Мурза, вытащив очередной куст, покосился на гостей, мекнул, затряс бородой, выгнул шею, наставляя рога на забор, и принялся рыть копытами землю. Потом с места сорвался в бег и, доскакав до забора, грохнул рогами о доски.
– Ой! Козочка, – радостно охнула пигалица. – А погладить можно? Не укусит?
Кусаться козел не кусался, но и гладить себя не позволил. Поднявшись на задние ноги, он снова с размаху ударил рогами о штакетины.
– Лови! Лови его! – завопила бабка Нюра. – Хватай за роги!

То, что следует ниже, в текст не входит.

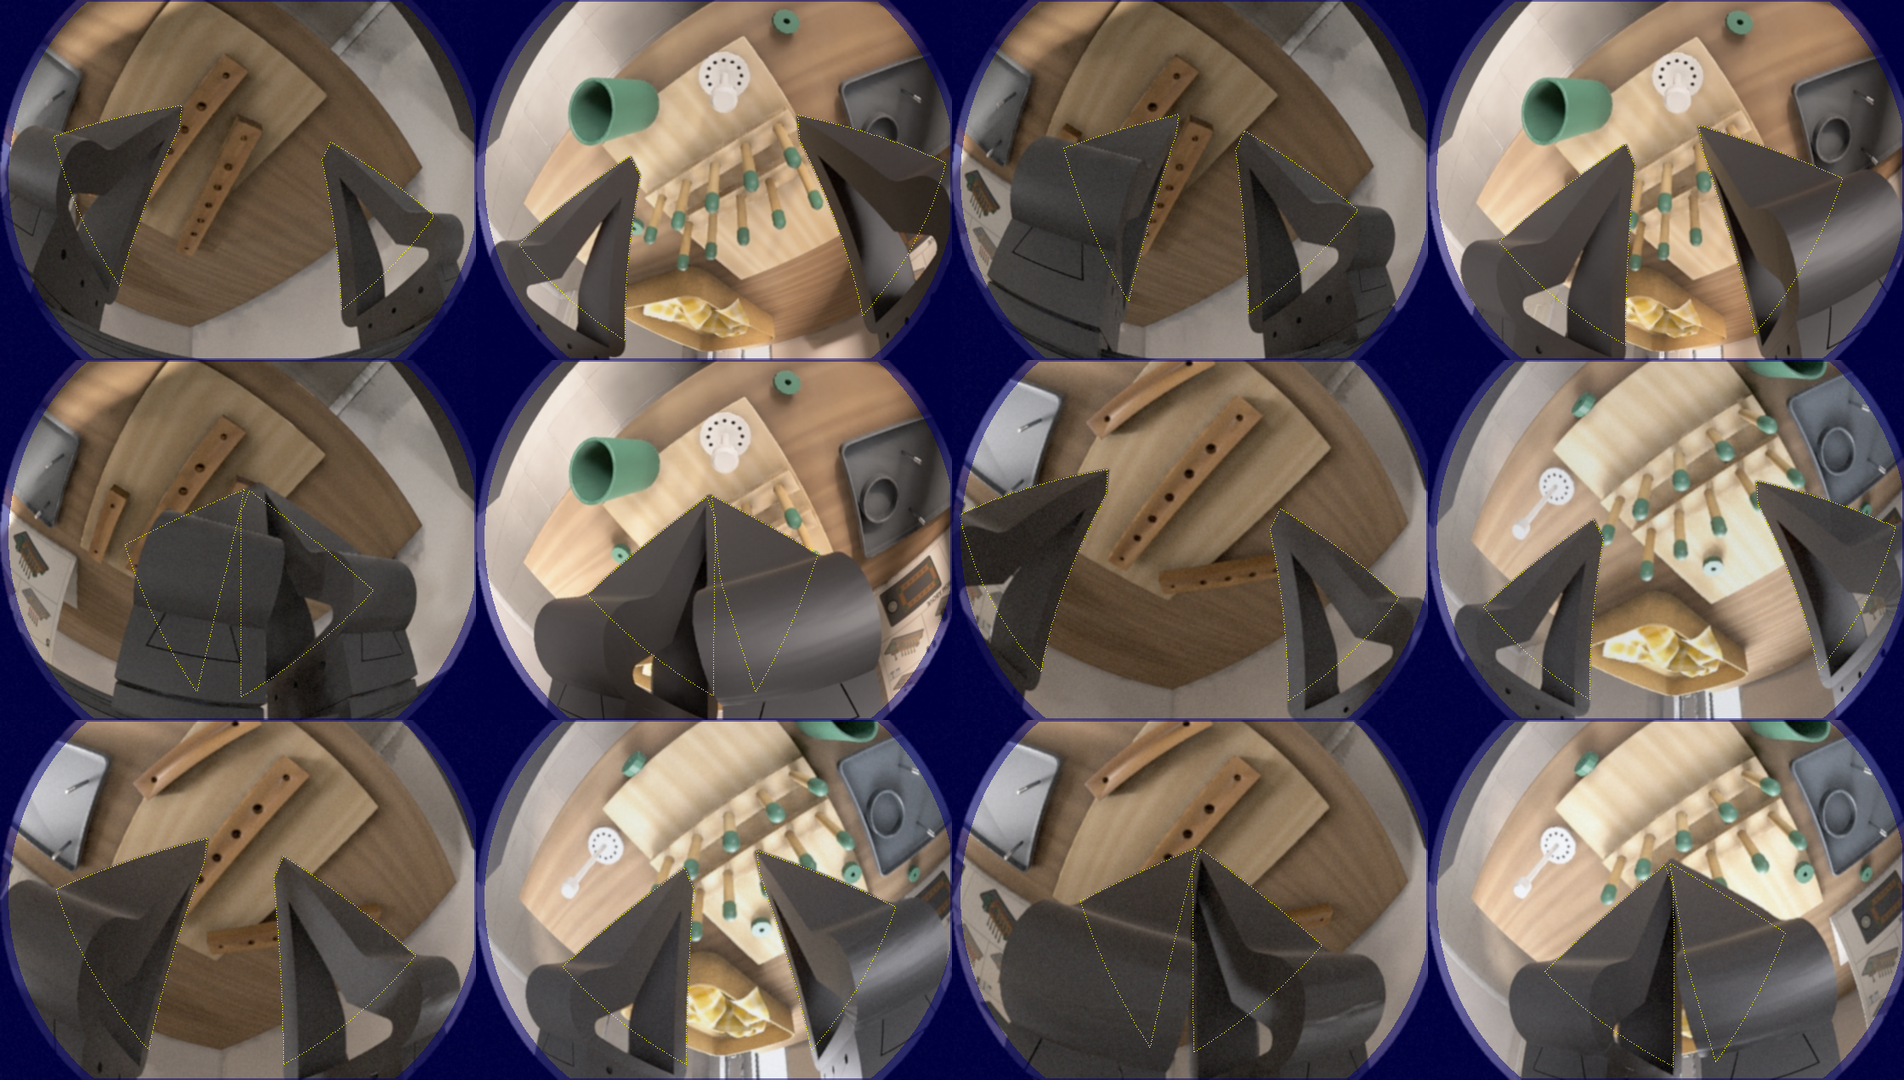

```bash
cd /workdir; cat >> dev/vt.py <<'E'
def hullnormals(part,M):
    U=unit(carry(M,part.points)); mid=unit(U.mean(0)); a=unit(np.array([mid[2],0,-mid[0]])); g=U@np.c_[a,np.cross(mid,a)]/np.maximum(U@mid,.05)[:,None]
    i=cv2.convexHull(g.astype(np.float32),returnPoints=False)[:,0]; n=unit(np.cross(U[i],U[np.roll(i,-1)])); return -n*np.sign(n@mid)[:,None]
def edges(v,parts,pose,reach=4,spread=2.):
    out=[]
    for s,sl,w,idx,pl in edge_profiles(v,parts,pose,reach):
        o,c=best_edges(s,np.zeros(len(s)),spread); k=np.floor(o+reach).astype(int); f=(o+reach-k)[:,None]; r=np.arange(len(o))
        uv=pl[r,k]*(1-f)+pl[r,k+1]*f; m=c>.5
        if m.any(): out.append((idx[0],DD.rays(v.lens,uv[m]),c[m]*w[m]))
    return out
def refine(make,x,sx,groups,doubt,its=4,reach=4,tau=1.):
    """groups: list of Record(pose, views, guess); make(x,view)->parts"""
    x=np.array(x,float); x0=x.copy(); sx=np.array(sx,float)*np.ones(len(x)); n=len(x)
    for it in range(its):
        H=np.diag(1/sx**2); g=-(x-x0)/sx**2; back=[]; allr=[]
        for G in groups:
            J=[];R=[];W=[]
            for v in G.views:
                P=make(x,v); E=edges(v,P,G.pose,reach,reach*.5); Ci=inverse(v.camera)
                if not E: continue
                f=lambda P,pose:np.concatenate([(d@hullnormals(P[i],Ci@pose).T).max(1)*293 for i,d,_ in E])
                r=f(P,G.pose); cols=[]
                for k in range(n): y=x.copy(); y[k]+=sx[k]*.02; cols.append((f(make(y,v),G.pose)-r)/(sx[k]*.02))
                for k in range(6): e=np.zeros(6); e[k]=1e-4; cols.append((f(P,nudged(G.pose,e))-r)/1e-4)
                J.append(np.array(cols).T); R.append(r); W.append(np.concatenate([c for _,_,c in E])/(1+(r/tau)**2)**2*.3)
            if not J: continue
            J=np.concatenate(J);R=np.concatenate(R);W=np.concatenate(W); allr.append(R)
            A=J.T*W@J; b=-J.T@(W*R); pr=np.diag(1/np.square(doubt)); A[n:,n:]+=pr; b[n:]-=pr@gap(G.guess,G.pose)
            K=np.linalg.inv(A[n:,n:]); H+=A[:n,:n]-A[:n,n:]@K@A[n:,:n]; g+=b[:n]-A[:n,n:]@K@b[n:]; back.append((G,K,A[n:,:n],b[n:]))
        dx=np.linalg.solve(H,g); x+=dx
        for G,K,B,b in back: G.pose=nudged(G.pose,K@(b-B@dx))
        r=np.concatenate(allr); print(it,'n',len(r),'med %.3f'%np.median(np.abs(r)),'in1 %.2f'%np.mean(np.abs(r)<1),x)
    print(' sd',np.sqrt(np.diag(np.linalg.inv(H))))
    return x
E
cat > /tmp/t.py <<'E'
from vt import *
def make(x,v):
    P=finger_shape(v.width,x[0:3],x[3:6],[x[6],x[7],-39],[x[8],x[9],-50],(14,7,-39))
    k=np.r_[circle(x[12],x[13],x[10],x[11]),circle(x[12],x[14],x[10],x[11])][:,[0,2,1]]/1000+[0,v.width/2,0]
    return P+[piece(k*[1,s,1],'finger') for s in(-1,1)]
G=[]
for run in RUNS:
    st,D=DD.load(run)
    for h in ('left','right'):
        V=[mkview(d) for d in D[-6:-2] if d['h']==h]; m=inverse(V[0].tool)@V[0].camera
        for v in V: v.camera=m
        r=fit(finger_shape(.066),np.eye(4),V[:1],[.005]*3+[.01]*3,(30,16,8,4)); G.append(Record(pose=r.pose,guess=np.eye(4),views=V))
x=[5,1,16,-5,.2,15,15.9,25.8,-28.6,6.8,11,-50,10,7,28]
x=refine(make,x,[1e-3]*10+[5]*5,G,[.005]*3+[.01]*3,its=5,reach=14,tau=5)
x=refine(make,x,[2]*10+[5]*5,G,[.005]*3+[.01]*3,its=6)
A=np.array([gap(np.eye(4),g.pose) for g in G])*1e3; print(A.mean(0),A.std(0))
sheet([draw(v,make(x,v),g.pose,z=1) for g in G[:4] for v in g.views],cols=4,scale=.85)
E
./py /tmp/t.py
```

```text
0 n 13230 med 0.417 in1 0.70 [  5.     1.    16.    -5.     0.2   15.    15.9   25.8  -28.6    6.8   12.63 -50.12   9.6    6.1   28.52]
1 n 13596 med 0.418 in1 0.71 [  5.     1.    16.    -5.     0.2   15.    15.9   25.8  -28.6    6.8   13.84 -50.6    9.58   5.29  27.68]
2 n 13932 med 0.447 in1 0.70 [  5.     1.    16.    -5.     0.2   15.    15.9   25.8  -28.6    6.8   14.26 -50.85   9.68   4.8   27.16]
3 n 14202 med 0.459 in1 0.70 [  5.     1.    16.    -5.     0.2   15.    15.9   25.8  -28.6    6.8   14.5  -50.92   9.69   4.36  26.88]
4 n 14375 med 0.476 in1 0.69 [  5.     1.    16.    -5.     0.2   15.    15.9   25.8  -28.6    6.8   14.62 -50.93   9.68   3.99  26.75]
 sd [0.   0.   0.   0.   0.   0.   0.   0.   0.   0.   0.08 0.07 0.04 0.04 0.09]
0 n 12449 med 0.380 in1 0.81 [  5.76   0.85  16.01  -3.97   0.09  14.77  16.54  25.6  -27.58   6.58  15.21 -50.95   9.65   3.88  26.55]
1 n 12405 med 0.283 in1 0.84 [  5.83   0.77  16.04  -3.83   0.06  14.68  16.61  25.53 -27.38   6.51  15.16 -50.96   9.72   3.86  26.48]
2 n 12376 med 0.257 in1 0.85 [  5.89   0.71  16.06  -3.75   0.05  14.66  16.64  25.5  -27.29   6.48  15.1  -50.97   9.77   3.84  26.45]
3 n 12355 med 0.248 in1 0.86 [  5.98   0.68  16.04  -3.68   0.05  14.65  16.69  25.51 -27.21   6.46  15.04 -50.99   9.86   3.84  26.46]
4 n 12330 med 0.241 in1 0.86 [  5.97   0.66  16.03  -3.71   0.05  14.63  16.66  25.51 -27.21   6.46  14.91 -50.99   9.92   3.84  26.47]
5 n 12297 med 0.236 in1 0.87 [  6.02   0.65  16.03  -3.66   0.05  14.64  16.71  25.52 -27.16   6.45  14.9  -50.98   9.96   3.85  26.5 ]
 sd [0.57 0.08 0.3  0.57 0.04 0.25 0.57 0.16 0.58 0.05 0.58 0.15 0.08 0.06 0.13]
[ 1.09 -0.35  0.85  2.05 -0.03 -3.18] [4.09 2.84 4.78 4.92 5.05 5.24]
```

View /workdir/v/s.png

К счастью, дачница не растерялась: сунув руки в просветы, ловко ухватила Мурзу за рога и, хотя тот попытался выкрутиться, держала крепко. Спросила только:
– А ему не больно?
От обиды и в предчувствии скорой расправы козел обиженно заревел. Минут через десять, после того, как совместными усилиями Мурза был водворен в сарай, в маленькой кухоньке закипала вода в кастрюльке, а баба Нюра сыпала в заварочный чайник тонкие вишневые веточки, листья смородины, цветы липы да чабреца.
– Так оно полезней, – пояснила она, кидая щепотку чего-то легкого, похожего на золотистый пух. Ксюха потянула носом, принюхиваясь, и Ольга с нею. Пахло хорошо, приятно, да и в хате было чисто да уютно. Висели на стенах иконки, убранные рушниками, рядом с ними отрывной календарь, судя по которому на дворе было двадцатое апреля тысяча девятьсот девяносто пятого года, были тут и фотографии, и тарелочки с котятами, посаженные на клей.
На застланном чистой клеенкой столе стояли несколько мисок, прикрытых кусками ткани, в углу, на табурете, – тазик, в котором плавился сахар, пропитываясь лиловым соком черной смородины, рядом, в ведре, ждали своего срока вишни.
– Так чего пришли-то? – Баба Нюра успела накинуть поверх платья вязаную кофту, а на голову платок повязала, так-то оно теплее, а то ж хоть хатка своя, но сквозняки гуляют.
– Теть Нюра, – залопотала младшая, Оксана, – тут такое дело... мы вчера к озеру гулять ходили. Ну вечер такой был классный, что прям дома никак, а еще вышли, слышим – поет.
– Кто поет?
– Не разобрали, – ответила старшая. – Голос женский.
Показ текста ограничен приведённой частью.